Lo de siempre. Un bonito adjetivo para ciertas cosas.
A veces me había preguntado cómo se las arreglaba Carmelo para encargarse todos los días de aquella basura desde hacía tanto tiempo. Cuando algunas veces tenía que constituirme en parte civil en casos de niños sometidos a abusos sexuales, tenía la sensación de caminar en la oscuridad, por unos pasillos llenos de insectos y de otros bichos repugnantes. No se ven, pero están, y en cualquier momento puedes percibir sus movimientos muy cerca de tus pies, el olor, un contacto viscoso en tu cara.
Una vez se lo quise preguntar a él, cómo demonios se las arreglaba.
Cuando le hice la pregunta, se encendió en su rostro un destello oscuro y metálico. Fue algo fulminante, casi terrorífico y apenas perceptible.

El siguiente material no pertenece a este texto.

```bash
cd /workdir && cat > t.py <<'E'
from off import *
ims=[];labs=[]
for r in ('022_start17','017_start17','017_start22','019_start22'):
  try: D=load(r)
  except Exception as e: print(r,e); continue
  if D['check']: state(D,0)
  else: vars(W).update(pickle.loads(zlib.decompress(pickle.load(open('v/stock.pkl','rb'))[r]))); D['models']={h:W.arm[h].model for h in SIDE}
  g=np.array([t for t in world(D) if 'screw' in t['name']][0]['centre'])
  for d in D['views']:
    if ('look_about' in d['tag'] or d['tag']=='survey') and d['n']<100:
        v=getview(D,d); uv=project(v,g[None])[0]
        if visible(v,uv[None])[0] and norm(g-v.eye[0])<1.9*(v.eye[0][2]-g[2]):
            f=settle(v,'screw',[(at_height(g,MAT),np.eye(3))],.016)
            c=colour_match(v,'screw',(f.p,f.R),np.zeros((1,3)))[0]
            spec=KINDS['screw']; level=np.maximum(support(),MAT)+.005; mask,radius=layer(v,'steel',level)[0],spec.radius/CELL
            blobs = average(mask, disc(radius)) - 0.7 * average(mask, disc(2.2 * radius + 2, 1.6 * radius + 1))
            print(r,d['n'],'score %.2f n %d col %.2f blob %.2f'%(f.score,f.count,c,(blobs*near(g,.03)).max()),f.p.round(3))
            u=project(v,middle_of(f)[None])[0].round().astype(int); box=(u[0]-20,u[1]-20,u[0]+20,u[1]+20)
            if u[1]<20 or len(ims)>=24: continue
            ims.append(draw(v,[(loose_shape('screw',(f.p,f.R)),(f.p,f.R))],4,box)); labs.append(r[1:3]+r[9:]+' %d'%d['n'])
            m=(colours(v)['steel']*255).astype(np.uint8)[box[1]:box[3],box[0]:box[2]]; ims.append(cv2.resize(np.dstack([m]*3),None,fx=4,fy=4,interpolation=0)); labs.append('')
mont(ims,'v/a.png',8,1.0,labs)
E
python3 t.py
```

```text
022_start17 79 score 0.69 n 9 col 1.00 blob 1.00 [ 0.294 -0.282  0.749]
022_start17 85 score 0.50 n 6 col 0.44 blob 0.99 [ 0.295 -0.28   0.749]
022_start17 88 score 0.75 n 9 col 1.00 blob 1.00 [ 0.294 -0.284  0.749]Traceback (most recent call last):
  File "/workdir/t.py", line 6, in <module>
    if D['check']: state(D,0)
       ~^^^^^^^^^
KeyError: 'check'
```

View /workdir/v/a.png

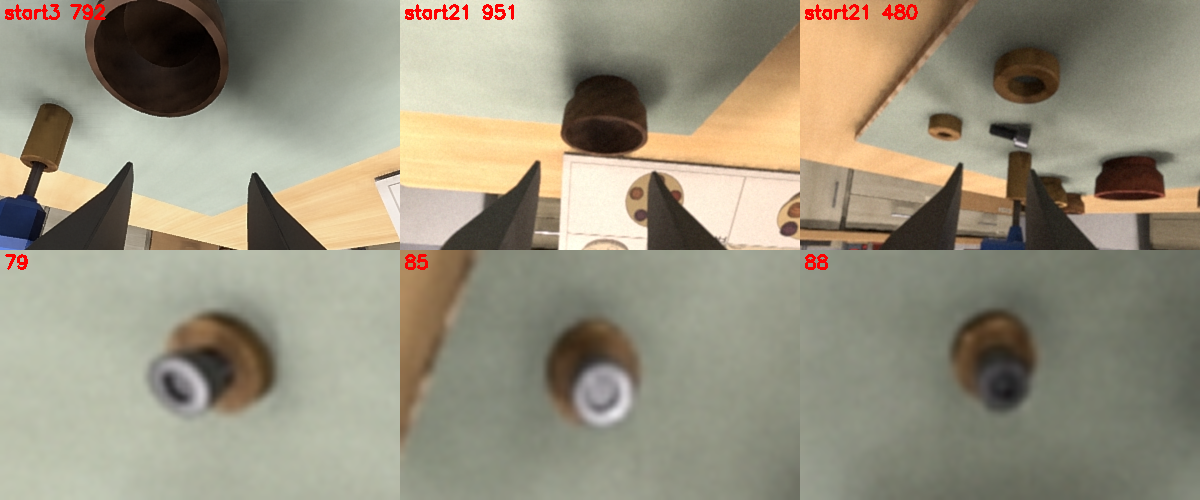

Después, cuando regresó a la normalidad, fingió pensarlo y me dio una respuesta obvia y trivial. Diciendo que alguien tenía que hacer aquel trabajo, que a pocos policías les apetecía trabajar en aquella sección, etc.
Entré en la sala de la audiencia. Tancredi ya estaba sentado en el asiento de los testigos y un joven abogado entrado en carnes a quien yo no conocía lo estaba sometiendo al turno de repregunta.
Me senté a esperarlo y —dicho sea de paso— a disfrutar del espectáculo.
—Respondiendo a las preguntas del ministerio público, usted ha dicho que mi cliente permanecía al acecho en las inmediaciones de la escuela primaria, etc. ¿Nos puede explicar cómo puede decir que permanecía al acecho? Usted ha utilizado una expresión muy concreta y me gustaría que la justificara. ¿Qué hacía el acusado? ¿Se escondía detrás de los automóviles, utilizaba unos prismáticos o qué?
El gordinflón terminó la pregunta con una sonrisita en los labios. Estoy seguro de que tuvo que hacer un esfuerzo para no dirigir una mirada de complicidad a su cliente, sentado cerca de él.
Tancredi lo miró unos instantes. Parecía dudar, parecía que estuviera buscando las palabras para contestar. En realidad, yo sabía muy bien que estaba haciendo teatro y que aquella cara aparentemente inofensiva era la del gato que está a punto de zamparse a un ratón. Un ratón muy gordo, para ser más exactos.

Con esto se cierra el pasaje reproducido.